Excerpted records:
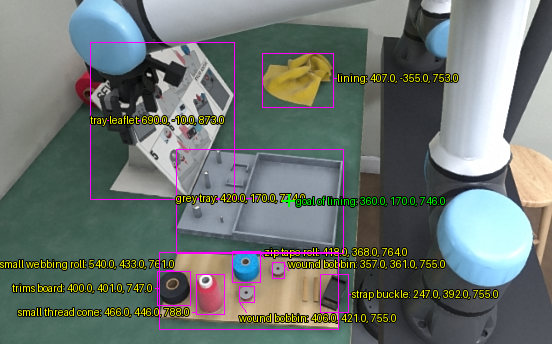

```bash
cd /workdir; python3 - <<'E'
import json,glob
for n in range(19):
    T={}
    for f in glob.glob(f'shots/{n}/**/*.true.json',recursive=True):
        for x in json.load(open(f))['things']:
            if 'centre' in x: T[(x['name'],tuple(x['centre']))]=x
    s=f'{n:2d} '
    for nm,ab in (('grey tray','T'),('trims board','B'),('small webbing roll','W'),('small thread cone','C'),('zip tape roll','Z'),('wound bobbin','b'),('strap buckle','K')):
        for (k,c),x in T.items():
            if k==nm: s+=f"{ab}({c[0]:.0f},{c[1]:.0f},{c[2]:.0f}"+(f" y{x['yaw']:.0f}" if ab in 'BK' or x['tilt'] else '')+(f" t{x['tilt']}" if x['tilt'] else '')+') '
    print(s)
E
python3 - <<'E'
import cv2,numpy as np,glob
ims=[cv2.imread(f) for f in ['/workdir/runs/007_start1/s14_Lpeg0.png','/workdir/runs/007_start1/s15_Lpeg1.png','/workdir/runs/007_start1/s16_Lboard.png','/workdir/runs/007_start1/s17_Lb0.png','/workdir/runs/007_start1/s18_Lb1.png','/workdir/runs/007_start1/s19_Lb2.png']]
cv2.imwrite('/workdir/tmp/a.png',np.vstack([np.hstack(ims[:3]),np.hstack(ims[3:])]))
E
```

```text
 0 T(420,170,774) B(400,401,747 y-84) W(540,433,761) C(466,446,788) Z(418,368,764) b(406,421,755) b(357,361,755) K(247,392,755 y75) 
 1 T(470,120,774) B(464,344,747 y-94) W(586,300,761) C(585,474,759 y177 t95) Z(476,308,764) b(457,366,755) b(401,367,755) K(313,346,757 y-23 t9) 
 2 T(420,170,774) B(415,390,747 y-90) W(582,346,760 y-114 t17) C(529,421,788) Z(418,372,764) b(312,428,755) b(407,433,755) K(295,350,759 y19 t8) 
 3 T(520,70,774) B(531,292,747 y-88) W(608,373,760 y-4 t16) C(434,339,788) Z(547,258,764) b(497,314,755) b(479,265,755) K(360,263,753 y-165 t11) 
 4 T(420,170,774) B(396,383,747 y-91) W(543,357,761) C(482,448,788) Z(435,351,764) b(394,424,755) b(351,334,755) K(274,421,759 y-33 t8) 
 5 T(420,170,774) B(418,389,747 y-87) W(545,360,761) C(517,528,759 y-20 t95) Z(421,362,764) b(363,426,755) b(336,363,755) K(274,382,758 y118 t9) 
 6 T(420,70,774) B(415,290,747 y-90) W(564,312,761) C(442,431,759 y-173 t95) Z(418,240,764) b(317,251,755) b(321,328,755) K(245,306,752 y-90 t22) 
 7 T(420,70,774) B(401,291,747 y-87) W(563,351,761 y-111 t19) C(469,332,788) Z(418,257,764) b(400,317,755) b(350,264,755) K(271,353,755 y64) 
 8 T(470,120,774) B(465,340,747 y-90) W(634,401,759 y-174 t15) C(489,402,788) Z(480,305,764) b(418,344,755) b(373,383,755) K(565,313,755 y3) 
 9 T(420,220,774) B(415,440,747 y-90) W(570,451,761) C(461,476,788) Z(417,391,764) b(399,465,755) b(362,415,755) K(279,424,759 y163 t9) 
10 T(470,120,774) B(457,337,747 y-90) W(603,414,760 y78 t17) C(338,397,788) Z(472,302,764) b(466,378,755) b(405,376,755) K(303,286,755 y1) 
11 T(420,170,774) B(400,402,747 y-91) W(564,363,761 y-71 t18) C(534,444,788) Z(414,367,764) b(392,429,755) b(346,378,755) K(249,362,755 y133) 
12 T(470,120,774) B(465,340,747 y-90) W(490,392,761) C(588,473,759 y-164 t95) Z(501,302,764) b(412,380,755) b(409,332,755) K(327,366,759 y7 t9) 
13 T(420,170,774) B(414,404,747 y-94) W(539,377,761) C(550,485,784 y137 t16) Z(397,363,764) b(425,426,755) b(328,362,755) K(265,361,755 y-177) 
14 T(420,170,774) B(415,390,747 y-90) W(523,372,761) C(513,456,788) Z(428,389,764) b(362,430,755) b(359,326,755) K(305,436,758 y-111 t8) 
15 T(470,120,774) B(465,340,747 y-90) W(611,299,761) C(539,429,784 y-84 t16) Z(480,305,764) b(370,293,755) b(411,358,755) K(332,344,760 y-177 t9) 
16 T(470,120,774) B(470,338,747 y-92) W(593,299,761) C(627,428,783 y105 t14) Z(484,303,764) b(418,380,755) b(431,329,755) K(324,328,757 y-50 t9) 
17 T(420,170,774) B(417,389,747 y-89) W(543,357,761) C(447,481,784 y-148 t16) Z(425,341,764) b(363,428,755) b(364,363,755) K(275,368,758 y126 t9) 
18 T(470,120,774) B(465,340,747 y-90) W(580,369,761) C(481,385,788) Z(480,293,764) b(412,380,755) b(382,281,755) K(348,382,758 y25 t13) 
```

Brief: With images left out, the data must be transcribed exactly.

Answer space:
```bash
cd /workdir; python3 - <<'E'
import json,glob
for n in range(19):
    T={}
    for f in glob.glob(f'shots/{n}/**/*.true.json',recursive=True):
        for x in json.load(open(f))['things']:
            if 'centre' in x: T[(x['name'],tuple(x['centre']))]=x
    s=f'{n:2d} '
    for nm,ab in (('grey tray','T'),('trims board','B'),('small webbing roll','W'),('small thread cone','C'),('zip tape roll','Z'),('wound bobbin','b'),('strap buckle','K')):
        for (k,c),x in T.items():
            if k==nm: s+=f"{ab}({c[0]:.0f},{c[1]:.0f},{c[2]:.0f}"+(f" y{x['yaw']:.0f}" if ab in 'BK' or x['tilt'] else '')+(f" t{x['tilt']}" if x['tilt'] else '')+') '
    print(s)
E
python3 - <<'E'
import cv2,numpy as np,glob
ims=[cv2.imread(f) for f in ['/workdir/runs/007_start1/s14_Lpeg0.png','/workdir/runs/007_start1/s15_Lpeg1.png','/workdir/runs/007_start1/s16_Lboard.png','/workdir/runs/007_start1/s17_Lb0.png','/workdir/runs/007_start1/s18_Lb1.png','/workdir/runs/007_start1/s19_Lb2.png']]
cv2.imwrite('/workdir/tmp/a.png',np.vstack([np.hstack(ims[:3]),np.hstack(ims[3:])]))
E
```

```text
 0 T(420,170,774) B(400,401,747 y-84) W(540,433,761) C(466,446,788) Z(418,368,764) b(406,421,755) b(357,361,755) K(247,392,755 y75) 
 1 T(470,120,774) B(464,344,747 y-94) W(586,300,761) C(585,474,759 y177 t95) Z(476,308,764) b(457,366,755) b(401,367,755) K(313,346,757 y-23 t9) 
 2 T(420,170,774) B(415,390,747 y-90) W(582,346,760 y-114 t17) C(529,421,788) Z(418,372,764) b(312,428,755) b(407,433,755) K(295,350,759 y19 t8) 
 3 T(520,70,774) B(531,292,747 y-88) W(608,373,760 y-4 t16) C(434,339,788) Z(547,258,764) b(497,314,755) b(479,265,755) K(360,263,753 y-165 t11) 
 4 T(420,170,774) B(396,383,747 y-91) W(543,357,761) C(482,448,788) Z(435,351,764) b(394,424,755) b(351,334,755) K(274,421,759 y-33 t8) 
 5 T(420,170,774) B(418,389,747 y-87) W(545,360,761) C(517,528,759 y-20 t95) Z(421,362,764) b(363,426,755) b(336,363,755) K(274,382,758 y118 t9) 
 6 T(420,70,774) B(415,290,747 y-90) W(564,312,761) C(442,431,759 y-173 t95) Z(418,240,764) b(317,251,755) b(321,328,755) K(245,306,752 y-90 t22) 
 7 T(420,70,774) B(401,291,747 y-87) W(563,351,761 y-111 t19) C(469,332,788) Z(418,257,764) b(400,317,755) b(350,264,755) K(271,353,755 y64) 
 8 T(470,120,774) B(465,340,747 y-90) W(634,401,759 y-174 t15) C(489,402,788) Z(480,305,764) b(418,344,755) b(373,383,755) K(565,313,755 y3) 
 9 T(420,220,774) B(415,440,747 y-90) W(570,451,761) C(461,476,788) Z(417,391,764) b(399,465,755) b(362,415,755) K(279,424,759 y163 t9) 
10 T(470,120,774) B(457,337,747 y-90) W(603,414,760 y78 t17) C(338,397,788) Z(472,302,764) b(466,378,755) b(405,376,755) K(303,286,755 y1) 
11 T(420,170,774) B(400,402,747 y-91) W(564,363,761 y-71 t18) C(534,444,788) Z(414,367,764) b(392,429,755) b(346,378,755) K(249,362,755 y133) 
12 T(470,120,774) B(465,340,747 y-90) W(490,392,761) C(588,473,759 y-164 t95) Z(501,302,764) b(412,380,755) b(409,332,755) K(327,366,759 y7 t9) 
13 T(420,170,774) B(414,404,747 y-94) W(539,377,761) C(550,485,784 y137 t16) Z(397,363,764) b(425,426,755) b(328,362,755) K(265,361,755 y-177) 
14 T(420,170,774) B(415,390,747 y-90) W(523,372,761) C(513,456,788) Z(428,389,764) b(362,430,755) b(359,326,755) K(305,436,758 y-111 t8) 
15 T(470,120,774) B(465,340,747 y-90) W(611,299,761) C(539,429,784 y-84 t16) Z(480,305,764) b(370,293,755) b(411,358,755) K(332,344,760 y-177 t9) 
16 T(470,120,774) B(470,338,747 y-92) W(593,299,761) C(627,428,783 y105 t14) Z(484,303,764) b(418,380,755) b(431,329,755) K(324,328,757 y-50 t9) 
17 T(420,170,774) B(417,389,747 y-89) W(543,357,761) C(447,481,784 y-148 t16) Z(425,341,764) b(363,428,755) b(364,363,755) K(275,368,758 y126 t9) 
18 T(470,120,774) B(465,340,747 y-90) W(580,369,761) C(481,385,788) Z(480,293,764) b(412,380,755) b(382,281,755) K(348,382,758 y25 t13) 
```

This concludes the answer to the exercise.